I suspect Tim Buckley wants to take a step back and see which way the wind blows for the next couple of years. Because the fact is, people are waking up. The word is out, thanks in no small part to people like US Presidential candidate Vivek Ramaswamy (he breaks the issue down succinctly in these two short clips from Timcast IRL: here and here) and, as always, the oddball Boomers who run the world have underestimated the power of the internet – it’s small wonder, most of them probably still think we get our news from CNBC like they do.

Just this last week I received my annual client satisfaction survey from my asset management company (the New Zealand government forces us to save for retirement but does not allow us to manage our own funds, as is possible here in Australia, so I still have a portion of my retirement savings under institutional management back home).

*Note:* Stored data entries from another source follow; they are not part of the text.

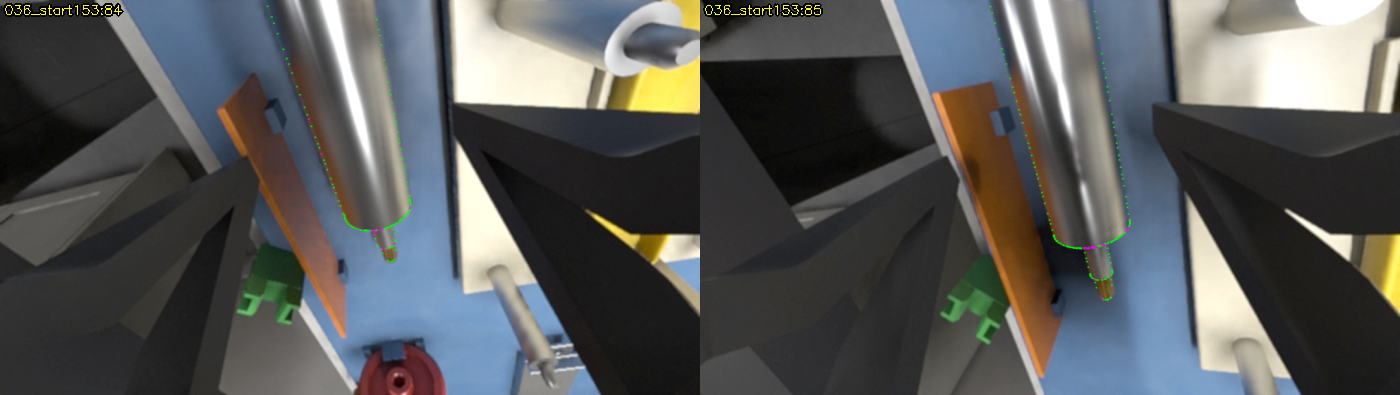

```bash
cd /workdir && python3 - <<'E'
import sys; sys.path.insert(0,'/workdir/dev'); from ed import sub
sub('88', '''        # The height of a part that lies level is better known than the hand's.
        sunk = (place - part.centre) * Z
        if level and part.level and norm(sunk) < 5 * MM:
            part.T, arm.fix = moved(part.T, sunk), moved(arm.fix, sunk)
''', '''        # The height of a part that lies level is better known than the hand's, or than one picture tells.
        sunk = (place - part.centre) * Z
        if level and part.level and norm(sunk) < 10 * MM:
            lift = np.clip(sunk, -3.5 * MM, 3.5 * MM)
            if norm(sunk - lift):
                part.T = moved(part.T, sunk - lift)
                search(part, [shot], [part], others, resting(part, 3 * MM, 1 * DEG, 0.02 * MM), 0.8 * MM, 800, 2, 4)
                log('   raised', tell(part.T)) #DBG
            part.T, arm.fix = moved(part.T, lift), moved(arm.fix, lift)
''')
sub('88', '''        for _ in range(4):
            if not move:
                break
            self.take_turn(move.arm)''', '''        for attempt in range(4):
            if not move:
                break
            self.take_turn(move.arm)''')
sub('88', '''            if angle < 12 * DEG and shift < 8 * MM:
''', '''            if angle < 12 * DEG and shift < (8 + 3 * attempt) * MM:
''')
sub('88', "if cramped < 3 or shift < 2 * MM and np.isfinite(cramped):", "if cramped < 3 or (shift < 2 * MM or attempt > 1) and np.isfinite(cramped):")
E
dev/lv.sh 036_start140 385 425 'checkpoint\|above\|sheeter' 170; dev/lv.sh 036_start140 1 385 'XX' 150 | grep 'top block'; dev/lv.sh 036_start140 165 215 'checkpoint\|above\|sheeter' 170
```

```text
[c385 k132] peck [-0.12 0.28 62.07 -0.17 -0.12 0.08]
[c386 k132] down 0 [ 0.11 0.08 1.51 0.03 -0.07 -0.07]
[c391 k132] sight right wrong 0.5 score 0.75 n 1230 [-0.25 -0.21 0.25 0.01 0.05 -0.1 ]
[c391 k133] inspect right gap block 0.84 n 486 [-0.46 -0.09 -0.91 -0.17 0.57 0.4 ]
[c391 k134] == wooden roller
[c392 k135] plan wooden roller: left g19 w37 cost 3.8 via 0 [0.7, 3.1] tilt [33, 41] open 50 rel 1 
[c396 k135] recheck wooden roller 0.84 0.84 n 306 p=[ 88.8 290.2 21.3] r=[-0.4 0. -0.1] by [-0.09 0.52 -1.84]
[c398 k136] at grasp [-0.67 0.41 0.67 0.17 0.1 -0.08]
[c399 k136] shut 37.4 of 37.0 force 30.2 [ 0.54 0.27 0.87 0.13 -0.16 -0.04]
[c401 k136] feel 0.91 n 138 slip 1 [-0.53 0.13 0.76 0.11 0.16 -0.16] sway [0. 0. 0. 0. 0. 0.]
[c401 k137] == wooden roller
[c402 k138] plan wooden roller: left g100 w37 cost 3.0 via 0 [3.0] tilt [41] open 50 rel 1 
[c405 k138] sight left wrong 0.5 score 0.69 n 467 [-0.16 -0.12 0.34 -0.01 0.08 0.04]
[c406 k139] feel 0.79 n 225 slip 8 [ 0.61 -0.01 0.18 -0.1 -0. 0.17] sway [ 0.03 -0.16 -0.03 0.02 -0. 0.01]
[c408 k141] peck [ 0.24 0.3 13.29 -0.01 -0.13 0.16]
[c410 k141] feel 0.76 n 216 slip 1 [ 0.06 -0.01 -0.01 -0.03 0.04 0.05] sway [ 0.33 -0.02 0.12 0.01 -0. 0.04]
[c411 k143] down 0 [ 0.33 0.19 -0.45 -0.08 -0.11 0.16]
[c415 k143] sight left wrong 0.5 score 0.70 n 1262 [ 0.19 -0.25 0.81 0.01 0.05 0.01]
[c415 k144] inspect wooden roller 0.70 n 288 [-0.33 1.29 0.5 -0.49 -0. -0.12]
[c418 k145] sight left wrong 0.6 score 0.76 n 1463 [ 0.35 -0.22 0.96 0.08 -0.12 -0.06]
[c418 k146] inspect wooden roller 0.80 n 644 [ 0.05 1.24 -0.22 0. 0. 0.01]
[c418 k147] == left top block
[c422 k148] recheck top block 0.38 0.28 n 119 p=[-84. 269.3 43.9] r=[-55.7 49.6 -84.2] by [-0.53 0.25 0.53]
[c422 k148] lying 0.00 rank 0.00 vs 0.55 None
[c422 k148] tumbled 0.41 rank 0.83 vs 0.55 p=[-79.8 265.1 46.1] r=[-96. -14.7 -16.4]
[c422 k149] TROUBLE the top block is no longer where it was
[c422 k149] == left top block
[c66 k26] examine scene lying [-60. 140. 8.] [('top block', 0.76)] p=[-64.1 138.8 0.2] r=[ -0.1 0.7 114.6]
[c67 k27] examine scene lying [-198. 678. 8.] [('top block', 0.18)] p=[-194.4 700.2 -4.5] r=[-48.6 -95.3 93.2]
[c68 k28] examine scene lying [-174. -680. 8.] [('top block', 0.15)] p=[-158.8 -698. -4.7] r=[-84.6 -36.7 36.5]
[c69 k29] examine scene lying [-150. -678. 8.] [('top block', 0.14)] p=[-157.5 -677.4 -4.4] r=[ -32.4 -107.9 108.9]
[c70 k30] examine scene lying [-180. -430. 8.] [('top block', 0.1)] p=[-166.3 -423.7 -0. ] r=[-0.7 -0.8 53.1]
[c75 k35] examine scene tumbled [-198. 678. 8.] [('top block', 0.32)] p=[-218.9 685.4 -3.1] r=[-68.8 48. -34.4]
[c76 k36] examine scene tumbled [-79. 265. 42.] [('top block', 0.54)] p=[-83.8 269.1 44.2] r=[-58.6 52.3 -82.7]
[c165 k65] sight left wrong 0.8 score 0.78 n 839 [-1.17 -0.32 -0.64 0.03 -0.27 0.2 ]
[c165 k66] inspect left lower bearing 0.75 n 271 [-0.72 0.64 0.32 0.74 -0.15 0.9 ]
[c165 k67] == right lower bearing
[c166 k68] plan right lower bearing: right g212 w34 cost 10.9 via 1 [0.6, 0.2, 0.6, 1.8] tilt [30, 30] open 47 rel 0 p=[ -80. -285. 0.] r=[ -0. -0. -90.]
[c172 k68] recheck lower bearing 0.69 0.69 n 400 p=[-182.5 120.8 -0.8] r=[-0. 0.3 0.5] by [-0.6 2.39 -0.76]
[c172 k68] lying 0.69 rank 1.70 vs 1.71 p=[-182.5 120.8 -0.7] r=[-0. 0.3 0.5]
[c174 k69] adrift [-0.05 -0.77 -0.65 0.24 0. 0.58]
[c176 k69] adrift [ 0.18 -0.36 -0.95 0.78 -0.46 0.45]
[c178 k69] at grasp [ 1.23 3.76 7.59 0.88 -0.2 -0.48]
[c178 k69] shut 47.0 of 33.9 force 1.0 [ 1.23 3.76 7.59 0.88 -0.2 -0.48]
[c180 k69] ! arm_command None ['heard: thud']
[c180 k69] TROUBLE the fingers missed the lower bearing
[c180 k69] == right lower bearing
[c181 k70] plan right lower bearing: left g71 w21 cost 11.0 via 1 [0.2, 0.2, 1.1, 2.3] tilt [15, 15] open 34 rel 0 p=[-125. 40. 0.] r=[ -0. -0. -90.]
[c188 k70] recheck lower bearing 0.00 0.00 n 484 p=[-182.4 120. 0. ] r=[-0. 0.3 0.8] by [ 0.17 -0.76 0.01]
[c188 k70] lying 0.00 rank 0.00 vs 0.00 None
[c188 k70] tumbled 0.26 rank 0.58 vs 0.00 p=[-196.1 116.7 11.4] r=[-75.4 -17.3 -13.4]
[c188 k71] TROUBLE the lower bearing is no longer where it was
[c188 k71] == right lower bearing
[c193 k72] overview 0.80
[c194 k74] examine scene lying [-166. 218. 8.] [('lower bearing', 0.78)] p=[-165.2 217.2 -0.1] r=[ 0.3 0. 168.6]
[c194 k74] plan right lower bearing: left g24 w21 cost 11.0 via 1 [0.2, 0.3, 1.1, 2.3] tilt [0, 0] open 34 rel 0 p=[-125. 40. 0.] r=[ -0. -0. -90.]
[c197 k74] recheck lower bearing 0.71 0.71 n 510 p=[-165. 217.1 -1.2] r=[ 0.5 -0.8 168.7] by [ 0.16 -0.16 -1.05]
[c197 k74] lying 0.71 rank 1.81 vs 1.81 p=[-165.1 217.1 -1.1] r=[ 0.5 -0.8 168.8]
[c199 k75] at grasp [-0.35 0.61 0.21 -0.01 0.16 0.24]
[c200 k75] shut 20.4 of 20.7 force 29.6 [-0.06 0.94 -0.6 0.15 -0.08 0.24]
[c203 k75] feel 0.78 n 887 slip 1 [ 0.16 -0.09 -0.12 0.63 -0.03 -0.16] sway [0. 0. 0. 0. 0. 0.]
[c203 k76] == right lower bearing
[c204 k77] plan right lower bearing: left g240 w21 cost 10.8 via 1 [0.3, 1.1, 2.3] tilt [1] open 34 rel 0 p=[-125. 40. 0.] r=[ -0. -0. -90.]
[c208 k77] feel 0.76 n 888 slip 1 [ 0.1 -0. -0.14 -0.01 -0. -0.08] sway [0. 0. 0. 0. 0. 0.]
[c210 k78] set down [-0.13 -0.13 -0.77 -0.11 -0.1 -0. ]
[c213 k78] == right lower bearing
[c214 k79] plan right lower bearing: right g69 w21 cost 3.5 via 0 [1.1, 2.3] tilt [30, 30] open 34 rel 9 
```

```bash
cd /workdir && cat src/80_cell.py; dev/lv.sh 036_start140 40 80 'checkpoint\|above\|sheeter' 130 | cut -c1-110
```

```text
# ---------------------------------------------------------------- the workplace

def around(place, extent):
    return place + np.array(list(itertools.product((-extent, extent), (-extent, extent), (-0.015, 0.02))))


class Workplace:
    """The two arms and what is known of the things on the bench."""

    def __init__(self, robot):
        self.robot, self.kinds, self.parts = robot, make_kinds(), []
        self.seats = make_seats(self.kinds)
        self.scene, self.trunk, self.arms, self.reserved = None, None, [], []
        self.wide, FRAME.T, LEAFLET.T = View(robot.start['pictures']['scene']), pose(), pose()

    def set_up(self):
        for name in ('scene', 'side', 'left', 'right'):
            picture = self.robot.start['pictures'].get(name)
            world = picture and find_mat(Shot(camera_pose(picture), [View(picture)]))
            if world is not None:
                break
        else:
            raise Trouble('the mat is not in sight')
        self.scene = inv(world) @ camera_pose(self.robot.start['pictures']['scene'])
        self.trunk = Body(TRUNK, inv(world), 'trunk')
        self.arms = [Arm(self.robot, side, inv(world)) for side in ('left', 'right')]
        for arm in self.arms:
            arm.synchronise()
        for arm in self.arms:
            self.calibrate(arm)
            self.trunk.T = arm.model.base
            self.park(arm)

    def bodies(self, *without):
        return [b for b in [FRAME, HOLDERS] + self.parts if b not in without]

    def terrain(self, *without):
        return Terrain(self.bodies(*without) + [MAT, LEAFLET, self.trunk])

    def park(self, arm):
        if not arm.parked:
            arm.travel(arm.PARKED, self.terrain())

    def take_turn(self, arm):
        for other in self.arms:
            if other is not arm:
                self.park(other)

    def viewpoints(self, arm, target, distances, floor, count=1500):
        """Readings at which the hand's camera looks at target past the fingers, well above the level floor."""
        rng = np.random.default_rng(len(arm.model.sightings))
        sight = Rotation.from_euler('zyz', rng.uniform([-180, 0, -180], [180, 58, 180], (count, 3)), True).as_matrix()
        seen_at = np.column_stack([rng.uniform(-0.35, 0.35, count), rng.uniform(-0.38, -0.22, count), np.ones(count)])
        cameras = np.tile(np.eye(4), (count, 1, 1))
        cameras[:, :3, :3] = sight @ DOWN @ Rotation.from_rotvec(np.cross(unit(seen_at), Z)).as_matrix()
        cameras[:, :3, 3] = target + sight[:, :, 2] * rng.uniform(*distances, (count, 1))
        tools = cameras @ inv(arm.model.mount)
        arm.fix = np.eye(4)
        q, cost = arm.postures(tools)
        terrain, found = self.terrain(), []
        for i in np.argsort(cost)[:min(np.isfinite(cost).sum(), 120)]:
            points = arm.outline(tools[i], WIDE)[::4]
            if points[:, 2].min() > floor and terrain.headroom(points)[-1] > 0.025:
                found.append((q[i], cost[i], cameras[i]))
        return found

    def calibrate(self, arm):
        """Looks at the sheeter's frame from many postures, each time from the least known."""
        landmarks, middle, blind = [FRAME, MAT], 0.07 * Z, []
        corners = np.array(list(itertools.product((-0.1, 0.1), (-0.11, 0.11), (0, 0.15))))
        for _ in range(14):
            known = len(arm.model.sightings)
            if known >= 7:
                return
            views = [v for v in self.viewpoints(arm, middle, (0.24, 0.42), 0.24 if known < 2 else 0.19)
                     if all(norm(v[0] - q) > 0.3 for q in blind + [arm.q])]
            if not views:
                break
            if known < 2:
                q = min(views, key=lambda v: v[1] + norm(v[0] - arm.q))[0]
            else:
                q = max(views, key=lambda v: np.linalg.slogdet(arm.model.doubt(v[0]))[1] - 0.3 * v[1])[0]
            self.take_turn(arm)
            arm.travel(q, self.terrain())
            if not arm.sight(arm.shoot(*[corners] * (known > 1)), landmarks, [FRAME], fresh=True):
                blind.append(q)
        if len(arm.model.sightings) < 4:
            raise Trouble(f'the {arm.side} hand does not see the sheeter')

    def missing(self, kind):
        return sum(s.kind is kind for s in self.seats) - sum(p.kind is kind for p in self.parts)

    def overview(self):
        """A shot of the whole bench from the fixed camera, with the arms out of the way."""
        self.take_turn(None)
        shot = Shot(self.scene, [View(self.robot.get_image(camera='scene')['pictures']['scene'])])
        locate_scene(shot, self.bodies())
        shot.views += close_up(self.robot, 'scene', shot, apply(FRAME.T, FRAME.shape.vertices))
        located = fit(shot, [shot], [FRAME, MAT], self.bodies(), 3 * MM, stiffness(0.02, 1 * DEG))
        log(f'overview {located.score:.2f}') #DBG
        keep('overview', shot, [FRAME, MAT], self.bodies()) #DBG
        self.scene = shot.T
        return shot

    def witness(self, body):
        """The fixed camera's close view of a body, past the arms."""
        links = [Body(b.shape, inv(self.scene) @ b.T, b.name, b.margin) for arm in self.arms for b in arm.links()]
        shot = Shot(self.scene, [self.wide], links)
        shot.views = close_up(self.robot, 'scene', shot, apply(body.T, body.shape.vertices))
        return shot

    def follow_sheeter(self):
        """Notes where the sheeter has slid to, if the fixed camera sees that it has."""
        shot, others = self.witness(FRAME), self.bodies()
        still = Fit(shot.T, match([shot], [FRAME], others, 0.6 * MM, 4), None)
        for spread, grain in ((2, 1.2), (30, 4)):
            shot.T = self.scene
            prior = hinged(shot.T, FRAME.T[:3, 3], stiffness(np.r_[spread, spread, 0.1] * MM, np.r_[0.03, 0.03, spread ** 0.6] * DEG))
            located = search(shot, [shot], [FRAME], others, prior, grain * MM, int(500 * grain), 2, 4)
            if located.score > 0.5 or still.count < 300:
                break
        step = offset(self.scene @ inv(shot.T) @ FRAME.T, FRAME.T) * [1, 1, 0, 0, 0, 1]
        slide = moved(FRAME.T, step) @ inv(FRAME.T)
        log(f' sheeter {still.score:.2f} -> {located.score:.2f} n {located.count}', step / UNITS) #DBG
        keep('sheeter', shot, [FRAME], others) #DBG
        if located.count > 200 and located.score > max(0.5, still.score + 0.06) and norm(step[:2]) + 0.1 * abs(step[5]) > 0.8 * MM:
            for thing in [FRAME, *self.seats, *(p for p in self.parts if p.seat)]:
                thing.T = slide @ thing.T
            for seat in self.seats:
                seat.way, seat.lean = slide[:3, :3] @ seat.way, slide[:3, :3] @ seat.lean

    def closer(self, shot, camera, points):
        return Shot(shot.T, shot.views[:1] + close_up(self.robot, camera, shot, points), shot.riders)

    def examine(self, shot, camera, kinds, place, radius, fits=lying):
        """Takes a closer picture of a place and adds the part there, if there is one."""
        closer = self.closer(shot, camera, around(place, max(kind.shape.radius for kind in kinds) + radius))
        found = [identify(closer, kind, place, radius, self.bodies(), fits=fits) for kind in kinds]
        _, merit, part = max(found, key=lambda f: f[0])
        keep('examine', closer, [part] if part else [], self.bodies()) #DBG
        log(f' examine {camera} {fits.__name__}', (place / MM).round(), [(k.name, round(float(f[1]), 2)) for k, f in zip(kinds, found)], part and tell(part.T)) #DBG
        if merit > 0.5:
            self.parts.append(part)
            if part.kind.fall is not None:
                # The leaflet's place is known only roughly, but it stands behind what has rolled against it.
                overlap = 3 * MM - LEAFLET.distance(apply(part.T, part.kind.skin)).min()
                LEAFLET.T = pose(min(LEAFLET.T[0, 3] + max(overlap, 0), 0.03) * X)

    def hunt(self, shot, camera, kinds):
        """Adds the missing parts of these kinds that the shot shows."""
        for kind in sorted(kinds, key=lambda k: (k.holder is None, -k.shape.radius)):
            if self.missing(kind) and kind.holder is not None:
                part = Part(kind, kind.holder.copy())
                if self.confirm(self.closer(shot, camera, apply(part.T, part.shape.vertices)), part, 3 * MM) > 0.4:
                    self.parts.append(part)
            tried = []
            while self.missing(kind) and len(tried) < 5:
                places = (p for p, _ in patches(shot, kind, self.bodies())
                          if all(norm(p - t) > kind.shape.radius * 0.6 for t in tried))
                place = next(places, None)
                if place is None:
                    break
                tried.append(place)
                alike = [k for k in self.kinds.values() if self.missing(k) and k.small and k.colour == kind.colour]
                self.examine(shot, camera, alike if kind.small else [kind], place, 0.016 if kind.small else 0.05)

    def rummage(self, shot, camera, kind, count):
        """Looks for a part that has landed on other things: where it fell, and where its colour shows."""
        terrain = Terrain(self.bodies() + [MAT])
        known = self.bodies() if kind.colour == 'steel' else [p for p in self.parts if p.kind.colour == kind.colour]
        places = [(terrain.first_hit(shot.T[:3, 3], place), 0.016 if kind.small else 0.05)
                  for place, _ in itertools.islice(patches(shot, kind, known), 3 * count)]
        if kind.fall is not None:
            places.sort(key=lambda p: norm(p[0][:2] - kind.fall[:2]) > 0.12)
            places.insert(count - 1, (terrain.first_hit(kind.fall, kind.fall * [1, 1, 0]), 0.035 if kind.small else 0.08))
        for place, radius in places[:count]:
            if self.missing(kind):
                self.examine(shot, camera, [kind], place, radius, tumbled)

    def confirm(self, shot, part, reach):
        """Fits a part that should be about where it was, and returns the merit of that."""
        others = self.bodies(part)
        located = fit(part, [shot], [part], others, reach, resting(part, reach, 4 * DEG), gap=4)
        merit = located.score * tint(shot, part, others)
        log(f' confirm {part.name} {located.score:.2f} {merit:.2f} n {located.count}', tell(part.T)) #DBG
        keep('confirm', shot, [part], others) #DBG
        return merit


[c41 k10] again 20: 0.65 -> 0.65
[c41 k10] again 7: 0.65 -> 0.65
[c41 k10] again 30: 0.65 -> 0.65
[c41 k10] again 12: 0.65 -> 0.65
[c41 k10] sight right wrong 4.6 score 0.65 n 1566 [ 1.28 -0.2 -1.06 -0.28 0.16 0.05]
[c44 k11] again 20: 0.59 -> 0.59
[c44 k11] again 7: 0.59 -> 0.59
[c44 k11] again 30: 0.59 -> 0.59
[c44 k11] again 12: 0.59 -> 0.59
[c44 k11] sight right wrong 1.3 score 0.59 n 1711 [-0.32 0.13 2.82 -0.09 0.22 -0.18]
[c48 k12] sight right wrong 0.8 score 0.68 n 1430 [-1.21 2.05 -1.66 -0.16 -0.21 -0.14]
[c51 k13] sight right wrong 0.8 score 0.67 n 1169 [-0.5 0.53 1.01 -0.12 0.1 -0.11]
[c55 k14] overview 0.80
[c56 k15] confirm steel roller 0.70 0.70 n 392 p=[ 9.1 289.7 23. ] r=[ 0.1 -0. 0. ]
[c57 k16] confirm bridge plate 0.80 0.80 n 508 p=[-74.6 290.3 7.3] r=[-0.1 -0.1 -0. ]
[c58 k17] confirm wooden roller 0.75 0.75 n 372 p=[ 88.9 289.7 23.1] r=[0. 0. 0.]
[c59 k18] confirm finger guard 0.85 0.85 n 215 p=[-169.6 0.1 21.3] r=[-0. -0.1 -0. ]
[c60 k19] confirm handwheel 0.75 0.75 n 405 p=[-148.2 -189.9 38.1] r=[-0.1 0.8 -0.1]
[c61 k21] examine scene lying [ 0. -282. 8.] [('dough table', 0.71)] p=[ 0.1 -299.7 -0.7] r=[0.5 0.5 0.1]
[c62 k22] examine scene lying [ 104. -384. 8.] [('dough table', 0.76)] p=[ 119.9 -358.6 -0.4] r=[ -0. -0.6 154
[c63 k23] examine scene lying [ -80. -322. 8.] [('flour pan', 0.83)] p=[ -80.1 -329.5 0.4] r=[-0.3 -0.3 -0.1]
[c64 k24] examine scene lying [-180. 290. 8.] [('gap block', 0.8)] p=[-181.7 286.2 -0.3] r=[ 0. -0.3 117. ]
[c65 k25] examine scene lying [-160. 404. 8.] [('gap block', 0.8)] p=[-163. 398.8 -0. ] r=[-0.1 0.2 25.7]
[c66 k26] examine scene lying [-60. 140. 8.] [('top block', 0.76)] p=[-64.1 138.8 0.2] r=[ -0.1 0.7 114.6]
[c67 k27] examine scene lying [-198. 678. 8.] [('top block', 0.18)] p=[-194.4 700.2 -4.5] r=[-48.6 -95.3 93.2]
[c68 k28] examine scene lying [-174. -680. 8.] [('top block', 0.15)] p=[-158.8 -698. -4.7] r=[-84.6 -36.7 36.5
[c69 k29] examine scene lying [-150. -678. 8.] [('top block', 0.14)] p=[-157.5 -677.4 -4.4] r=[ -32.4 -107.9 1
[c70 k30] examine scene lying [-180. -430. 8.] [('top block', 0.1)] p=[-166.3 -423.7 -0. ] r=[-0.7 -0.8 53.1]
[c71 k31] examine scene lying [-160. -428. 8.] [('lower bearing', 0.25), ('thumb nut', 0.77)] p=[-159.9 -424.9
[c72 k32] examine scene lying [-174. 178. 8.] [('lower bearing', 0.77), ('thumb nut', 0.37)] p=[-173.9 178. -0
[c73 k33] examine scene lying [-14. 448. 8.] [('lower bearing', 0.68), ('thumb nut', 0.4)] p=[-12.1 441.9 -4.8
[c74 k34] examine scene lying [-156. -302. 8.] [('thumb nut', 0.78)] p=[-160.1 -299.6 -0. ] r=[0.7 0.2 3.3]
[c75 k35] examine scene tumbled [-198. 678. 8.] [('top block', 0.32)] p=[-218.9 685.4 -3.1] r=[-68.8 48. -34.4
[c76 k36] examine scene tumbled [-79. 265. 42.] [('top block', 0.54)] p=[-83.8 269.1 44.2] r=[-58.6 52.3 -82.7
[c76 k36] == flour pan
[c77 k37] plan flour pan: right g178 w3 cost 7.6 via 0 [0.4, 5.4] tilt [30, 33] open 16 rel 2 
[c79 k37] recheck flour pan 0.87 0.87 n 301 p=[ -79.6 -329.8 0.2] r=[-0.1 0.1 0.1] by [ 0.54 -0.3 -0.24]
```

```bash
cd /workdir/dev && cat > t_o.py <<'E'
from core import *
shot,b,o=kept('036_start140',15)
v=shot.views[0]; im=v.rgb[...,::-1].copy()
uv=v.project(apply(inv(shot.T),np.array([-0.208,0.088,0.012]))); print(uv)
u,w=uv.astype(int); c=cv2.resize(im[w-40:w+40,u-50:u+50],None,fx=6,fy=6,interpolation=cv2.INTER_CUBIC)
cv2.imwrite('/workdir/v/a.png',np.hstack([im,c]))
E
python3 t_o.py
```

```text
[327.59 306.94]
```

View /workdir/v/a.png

One of the questions was: ‘Did you know that we consider ESG when investing your money?’

I had been anticipating this question, as they asked it last year as well, only back then I was less impassioned about the whole thing and merely told them I thought ESG was corporate communism. This time I let them have it with both barrels.

‘You are mismanaging my money,’ I told them. ‘You are in dereliction of your fiduciary responsibility and when this whole sorry scam is finally exposed, you will be held accountable.’

I wonder, has Tim Buckley been receiving similar feedback from Vanguard’s customer satisfaction surveys?